Bill Griffith Wins the 77th Reuben Award – Named 2022 NCS Cartoonist of the Year

At their 77th Annual Reuben Awards Dinner the National Cartoonists Society honored Bill Griffith as the 2022 Cartoonist of the Year and presented him with The Reuben Award. The banquet and awards show was held at The Hyatt Regency in Jersey City on September 7, 2023.

Bill’s cartooning career began in New York City in 1969 contributing to the underground papers of the time (East Village Other, Screw). In 1970 he crossed the country to the underground comix Mecca – San Francisco. Where his cartooning success took hold.

With a solo Tales of Toad to start Bill was soon contributing to a number of anthology comix, including Sleazy Scandals of the Silver Screen where Bill does a couple early biographical comics (Liberace, Tallulah Bankhead). Zippy the Pinhead first appeared in Real Pulp Comics #1 (dated January 1971) and the character quickly became the star of Griffith’s stable of characters with his own comix book.

With the comix business dying underground cartoonists were scrambling and Bill took Zippy to Hearst’s The San Francisco Examiner in 1985 where he found a regular spot. The next year Hearst’s King Features Syndicate began distributing the comic strip across the nation, which it continues to do to this day. (Not the first time Zippy was syndicated. In 1976 Zippy began a weekly comic strip for the Berkeley Barb with The Rip Off Press Syndicate selling it to other underground newspapers in 1977.)

These days Bill Griffith is as famous for his biographical graphic novels as for Zippy the Pinhead.

Included in the announcement from the National Cartoonists Society:

Charles Kochman, Editor-In-Chief of Abrams ComicArts who published the graphic biography [“Three Rocks: The Story of Ernie Bushmiller: The Man Who Created Nancy”], says of his friend and client:

“When I met Bill Griffith almost ten years ago, I was surprised to discover that he had never won a single award for his work. This was not something that bothered him—in typical Griffy fashion, he wore the Susan Lucci slight as a badge of honor, and, like Groucho Marx, never wanted to belong to any club that would have someone like him for a member.

The reality is that Bill Griffith created Zippy in 1971, and, since 1986, it has been syndicated by King Features. In addition to writing and illustrating a syndicated comic strip seven days a week for thirty-seven years without any assistants, Bill Griffith has somehow—only recently—found the time to research, write, and illustrate three (thus far) longform graphic novels.

I know Cartoonist of the Year is not a lifetime achievement award, but it’s hard to look at the work Bill does every day (the crosshatching alone) and not shake your head and, as Zippy would say, exclaim “Yow!”

So, like it or not, Bill, you are now a Reuben Award winner. Welcome to the club—you earned it.”

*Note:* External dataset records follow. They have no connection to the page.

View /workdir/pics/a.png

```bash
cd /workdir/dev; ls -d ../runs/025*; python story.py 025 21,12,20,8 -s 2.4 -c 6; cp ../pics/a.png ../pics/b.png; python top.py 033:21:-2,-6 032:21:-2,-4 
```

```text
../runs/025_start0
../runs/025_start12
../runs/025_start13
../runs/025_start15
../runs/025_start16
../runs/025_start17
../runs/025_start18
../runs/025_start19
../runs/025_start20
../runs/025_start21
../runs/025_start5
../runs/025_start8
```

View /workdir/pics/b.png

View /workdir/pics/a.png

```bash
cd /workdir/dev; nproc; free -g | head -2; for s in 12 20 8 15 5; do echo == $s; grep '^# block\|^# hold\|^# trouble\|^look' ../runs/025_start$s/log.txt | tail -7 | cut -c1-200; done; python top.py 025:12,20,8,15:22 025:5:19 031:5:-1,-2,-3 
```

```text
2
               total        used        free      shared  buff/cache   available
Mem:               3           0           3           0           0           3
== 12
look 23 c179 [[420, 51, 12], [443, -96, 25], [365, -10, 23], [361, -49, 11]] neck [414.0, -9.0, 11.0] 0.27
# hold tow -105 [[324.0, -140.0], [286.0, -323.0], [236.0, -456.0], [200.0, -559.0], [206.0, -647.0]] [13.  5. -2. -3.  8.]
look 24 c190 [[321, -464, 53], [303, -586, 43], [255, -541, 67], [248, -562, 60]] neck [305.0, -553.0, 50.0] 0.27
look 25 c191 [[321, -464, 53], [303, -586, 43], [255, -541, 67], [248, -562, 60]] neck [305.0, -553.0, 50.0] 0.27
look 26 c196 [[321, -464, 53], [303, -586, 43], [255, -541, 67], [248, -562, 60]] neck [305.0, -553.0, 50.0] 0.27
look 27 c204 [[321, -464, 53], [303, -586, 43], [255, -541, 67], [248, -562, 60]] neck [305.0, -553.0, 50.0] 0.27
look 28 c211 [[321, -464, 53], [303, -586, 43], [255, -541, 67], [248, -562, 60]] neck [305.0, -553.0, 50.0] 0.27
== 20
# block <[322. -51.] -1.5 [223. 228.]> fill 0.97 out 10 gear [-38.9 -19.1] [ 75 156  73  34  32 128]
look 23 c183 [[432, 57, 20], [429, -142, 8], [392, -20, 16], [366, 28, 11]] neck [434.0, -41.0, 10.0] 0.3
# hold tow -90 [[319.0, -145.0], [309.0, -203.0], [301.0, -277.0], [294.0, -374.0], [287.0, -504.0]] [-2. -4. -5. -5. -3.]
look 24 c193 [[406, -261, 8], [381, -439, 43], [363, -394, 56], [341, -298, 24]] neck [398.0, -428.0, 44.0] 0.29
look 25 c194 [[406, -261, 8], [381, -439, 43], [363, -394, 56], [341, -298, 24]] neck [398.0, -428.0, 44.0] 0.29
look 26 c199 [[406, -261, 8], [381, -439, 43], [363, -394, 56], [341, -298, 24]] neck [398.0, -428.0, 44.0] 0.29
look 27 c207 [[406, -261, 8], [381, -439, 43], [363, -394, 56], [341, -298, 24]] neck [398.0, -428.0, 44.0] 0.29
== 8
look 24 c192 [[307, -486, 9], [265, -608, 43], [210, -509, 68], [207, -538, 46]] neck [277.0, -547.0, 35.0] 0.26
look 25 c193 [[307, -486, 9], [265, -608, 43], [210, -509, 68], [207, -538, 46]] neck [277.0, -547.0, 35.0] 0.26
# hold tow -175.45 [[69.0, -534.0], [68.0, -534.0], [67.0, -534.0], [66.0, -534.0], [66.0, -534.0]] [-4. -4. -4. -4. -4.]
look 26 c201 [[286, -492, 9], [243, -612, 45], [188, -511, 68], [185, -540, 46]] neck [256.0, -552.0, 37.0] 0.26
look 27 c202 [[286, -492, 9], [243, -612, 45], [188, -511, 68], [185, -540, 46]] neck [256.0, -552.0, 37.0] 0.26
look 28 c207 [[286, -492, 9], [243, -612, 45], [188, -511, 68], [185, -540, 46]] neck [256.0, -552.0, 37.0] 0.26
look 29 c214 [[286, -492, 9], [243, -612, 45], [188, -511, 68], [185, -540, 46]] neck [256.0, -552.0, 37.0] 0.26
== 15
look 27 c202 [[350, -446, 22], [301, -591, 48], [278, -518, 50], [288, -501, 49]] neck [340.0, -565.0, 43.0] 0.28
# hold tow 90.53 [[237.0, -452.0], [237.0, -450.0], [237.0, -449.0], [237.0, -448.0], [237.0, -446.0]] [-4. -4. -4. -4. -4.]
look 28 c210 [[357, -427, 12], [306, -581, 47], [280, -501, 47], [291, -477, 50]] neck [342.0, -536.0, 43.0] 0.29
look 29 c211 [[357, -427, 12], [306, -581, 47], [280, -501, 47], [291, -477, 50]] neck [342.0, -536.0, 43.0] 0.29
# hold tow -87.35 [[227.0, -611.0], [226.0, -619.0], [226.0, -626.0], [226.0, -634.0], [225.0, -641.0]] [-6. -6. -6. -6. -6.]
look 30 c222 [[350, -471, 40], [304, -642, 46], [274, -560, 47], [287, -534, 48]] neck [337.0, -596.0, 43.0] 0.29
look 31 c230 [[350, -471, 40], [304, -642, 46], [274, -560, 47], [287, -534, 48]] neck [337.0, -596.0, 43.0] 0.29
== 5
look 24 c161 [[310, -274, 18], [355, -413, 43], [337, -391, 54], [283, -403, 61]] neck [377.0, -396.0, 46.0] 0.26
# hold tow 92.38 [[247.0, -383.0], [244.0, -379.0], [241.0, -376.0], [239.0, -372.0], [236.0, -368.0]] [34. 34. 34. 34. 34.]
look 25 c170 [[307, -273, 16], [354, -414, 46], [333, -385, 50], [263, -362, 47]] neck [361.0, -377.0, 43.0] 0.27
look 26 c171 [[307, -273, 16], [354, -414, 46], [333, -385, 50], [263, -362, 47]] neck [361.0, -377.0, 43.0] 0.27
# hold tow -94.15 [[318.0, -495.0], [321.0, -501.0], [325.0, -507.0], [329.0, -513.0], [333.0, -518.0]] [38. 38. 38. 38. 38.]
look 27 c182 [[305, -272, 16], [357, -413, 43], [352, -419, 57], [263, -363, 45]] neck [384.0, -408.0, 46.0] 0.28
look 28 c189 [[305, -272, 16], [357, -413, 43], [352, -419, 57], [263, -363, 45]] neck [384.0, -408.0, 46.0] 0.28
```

So while our shelves have Griffith books, Bill’s shelf now has The Reuben Award!

3 thoughts on “Bill Griffith Wins the 77th Reuben Award – Named 2022 NCS Cartoonist of the Year

  1. The ambassador from the underground to the mainstream of the mainstream. ZIPPY, in my view (and, vastly more significantly, Robert Crumb’s) is the best syndicated daily comic strip in America.

  2. Yow! Griffy won! There is (some) justice in the world. I agree with those commenters above — He is by far the best strip cartoonist currently in the papers. He is my favourite cartoonist, and I wouldn’t miss Zippy for love or money. His drawing is stunning, and his humour is consistently thought-provoking, especially when it appears to be nonsense. There is nobody like him. VIVA Griffy!! Hip Hip Hooray! Long may he Zip! Love and Kisses to Zippy and Griffy!